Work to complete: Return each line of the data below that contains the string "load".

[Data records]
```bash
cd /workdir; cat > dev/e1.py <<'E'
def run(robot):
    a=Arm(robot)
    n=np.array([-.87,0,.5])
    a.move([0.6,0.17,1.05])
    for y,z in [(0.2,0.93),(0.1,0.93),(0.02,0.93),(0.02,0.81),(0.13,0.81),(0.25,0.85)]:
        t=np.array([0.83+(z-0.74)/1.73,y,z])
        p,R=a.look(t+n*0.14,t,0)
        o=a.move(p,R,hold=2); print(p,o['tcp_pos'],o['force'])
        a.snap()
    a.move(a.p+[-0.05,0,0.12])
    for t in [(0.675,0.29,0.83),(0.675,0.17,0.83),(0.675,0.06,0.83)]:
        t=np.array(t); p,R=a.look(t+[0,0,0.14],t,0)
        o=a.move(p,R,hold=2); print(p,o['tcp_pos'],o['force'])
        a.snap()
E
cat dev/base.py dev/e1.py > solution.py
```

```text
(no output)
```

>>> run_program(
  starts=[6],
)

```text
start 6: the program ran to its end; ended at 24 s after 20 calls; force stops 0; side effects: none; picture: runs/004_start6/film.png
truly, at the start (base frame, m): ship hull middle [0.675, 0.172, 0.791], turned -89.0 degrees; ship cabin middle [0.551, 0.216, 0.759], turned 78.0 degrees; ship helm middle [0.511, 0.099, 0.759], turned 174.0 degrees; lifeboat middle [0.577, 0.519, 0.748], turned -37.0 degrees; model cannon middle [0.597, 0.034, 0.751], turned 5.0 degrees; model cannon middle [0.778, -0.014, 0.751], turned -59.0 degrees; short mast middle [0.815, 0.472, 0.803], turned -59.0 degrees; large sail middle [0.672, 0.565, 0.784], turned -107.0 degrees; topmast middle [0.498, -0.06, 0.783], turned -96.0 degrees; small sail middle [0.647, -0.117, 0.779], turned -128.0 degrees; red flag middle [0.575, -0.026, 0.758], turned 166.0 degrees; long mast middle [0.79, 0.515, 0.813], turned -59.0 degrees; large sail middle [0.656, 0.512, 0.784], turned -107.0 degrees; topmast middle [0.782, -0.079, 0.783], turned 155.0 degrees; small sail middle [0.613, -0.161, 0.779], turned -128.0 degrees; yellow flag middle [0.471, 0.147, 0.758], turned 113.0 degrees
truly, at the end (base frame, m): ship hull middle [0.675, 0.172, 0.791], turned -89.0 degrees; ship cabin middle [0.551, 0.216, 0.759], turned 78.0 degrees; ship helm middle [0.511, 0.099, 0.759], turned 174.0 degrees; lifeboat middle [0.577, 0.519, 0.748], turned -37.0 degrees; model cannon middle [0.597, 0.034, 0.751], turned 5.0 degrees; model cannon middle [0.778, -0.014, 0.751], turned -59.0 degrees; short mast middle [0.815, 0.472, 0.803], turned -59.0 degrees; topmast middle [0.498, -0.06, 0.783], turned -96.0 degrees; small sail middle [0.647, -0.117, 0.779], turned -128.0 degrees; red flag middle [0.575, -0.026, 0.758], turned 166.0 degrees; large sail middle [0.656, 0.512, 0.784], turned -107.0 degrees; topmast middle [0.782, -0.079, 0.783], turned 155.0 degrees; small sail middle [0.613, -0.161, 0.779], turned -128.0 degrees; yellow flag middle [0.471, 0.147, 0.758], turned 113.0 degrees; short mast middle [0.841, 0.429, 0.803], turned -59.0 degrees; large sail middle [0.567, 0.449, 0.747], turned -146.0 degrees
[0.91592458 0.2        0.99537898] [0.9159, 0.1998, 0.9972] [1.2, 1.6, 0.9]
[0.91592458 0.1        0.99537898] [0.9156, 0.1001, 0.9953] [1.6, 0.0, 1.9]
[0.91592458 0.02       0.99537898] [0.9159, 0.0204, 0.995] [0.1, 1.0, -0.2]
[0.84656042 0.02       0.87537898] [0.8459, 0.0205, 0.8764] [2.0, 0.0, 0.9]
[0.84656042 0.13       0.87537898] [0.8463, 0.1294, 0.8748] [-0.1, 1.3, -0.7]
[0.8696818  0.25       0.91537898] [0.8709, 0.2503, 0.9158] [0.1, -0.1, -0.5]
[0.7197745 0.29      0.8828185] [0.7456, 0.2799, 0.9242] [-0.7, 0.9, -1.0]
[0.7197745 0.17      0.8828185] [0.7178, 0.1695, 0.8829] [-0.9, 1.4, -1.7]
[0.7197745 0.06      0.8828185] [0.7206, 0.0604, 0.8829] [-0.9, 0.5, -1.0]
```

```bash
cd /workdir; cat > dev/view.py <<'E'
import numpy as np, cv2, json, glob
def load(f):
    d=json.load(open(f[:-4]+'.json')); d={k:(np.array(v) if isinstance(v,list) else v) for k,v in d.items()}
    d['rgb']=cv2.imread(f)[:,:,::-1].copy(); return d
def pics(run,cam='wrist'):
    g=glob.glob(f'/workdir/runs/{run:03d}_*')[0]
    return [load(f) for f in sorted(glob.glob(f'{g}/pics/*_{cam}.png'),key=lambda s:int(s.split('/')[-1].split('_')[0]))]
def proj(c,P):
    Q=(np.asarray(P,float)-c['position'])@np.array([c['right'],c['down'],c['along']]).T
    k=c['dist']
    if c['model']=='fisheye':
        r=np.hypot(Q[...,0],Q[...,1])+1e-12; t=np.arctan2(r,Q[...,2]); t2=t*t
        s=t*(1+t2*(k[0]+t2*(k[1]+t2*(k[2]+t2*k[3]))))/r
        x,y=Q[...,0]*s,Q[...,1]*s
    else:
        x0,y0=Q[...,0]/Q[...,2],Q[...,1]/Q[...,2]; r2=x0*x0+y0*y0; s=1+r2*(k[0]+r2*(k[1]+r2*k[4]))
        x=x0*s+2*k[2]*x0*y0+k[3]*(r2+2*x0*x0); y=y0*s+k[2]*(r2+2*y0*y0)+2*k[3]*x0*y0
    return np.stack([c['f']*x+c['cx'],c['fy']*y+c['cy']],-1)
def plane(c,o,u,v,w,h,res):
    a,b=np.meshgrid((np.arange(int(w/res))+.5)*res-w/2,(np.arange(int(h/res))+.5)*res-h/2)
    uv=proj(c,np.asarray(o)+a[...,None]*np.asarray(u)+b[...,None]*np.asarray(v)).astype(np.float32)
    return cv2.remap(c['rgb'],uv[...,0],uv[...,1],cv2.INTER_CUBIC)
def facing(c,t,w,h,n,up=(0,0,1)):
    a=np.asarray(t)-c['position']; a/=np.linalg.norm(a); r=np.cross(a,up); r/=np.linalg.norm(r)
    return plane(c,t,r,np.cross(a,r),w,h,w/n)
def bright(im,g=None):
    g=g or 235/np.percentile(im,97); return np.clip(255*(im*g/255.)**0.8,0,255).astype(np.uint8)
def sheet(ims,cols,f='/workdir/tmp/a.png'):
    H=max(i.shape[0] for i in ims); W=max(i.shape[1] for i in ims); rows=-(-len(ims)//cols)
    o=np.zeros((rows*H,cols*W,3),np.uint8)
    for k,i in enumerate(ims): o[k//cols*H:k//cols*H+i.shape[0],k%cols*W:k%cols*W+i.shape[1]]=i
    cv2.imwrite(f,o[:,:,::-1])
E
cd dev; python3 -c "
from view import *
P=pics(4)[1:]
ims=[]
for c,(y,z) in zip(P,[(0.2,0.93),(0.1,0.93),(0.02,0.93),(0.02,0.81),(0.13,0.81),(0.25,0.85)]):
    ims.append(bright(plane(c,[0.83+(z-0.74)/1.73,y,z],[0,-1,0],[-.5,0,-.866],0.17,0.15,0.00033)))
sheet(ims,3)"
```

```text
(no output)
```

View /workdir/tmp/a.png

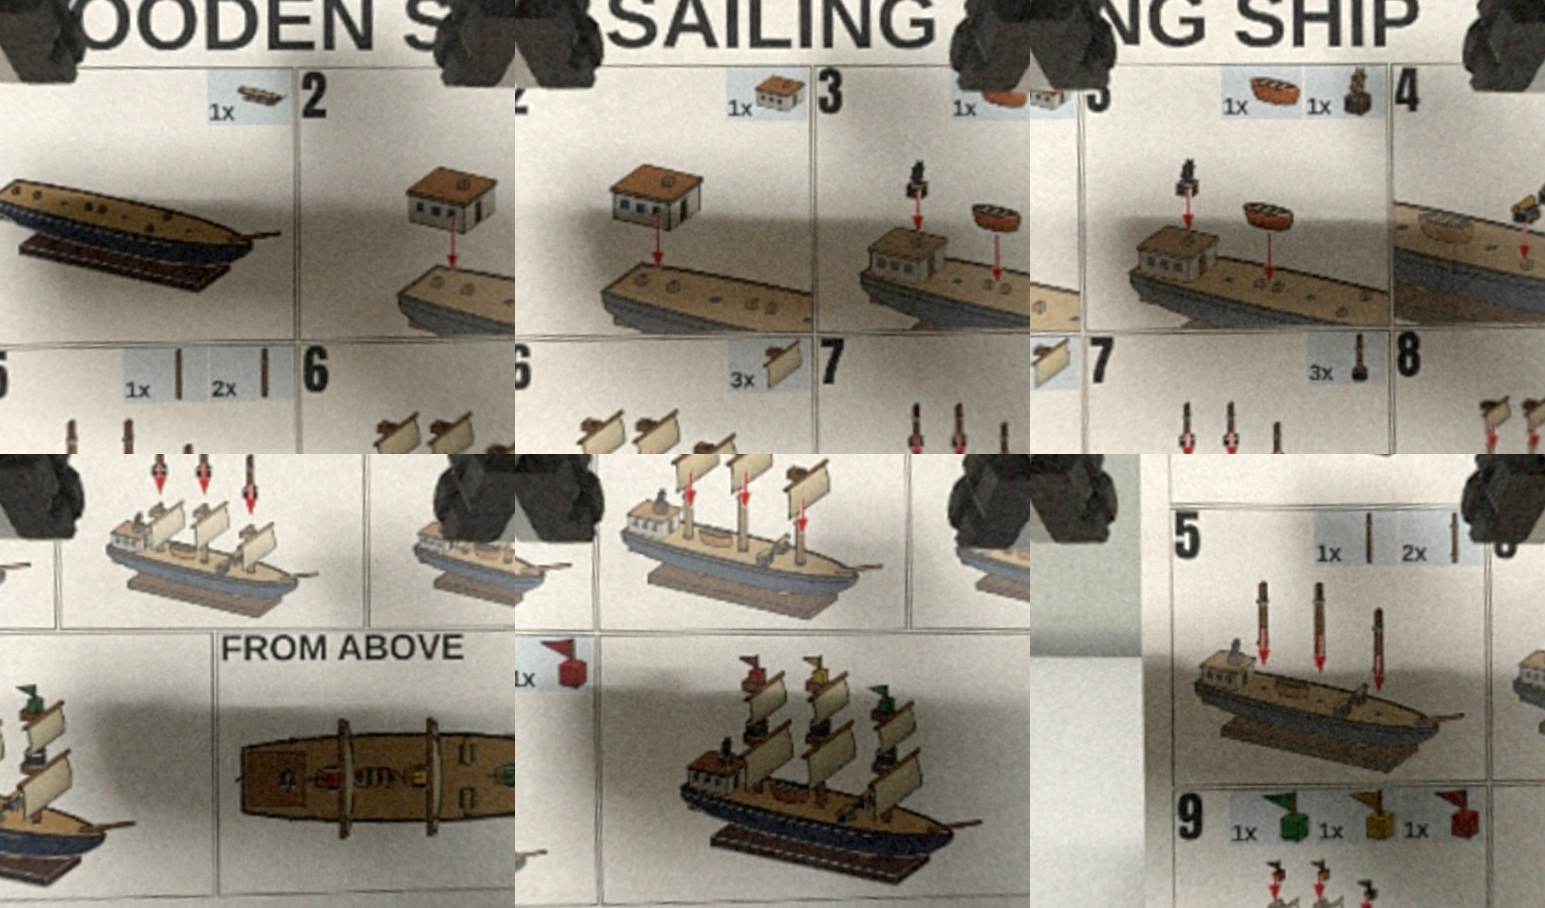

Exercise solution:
def load(f):
    d=json.load(open(f[:-4]+'.json')); d={k:(np.array(v) if isinstance(v,list) else v) for k,v in d.items()}
    return [load(f) for f in sorted(glob.glob(f'{g}/pics/*_{cam}.png'),key=lambda s:int(s.split('/')[-1].split('_')[0]))]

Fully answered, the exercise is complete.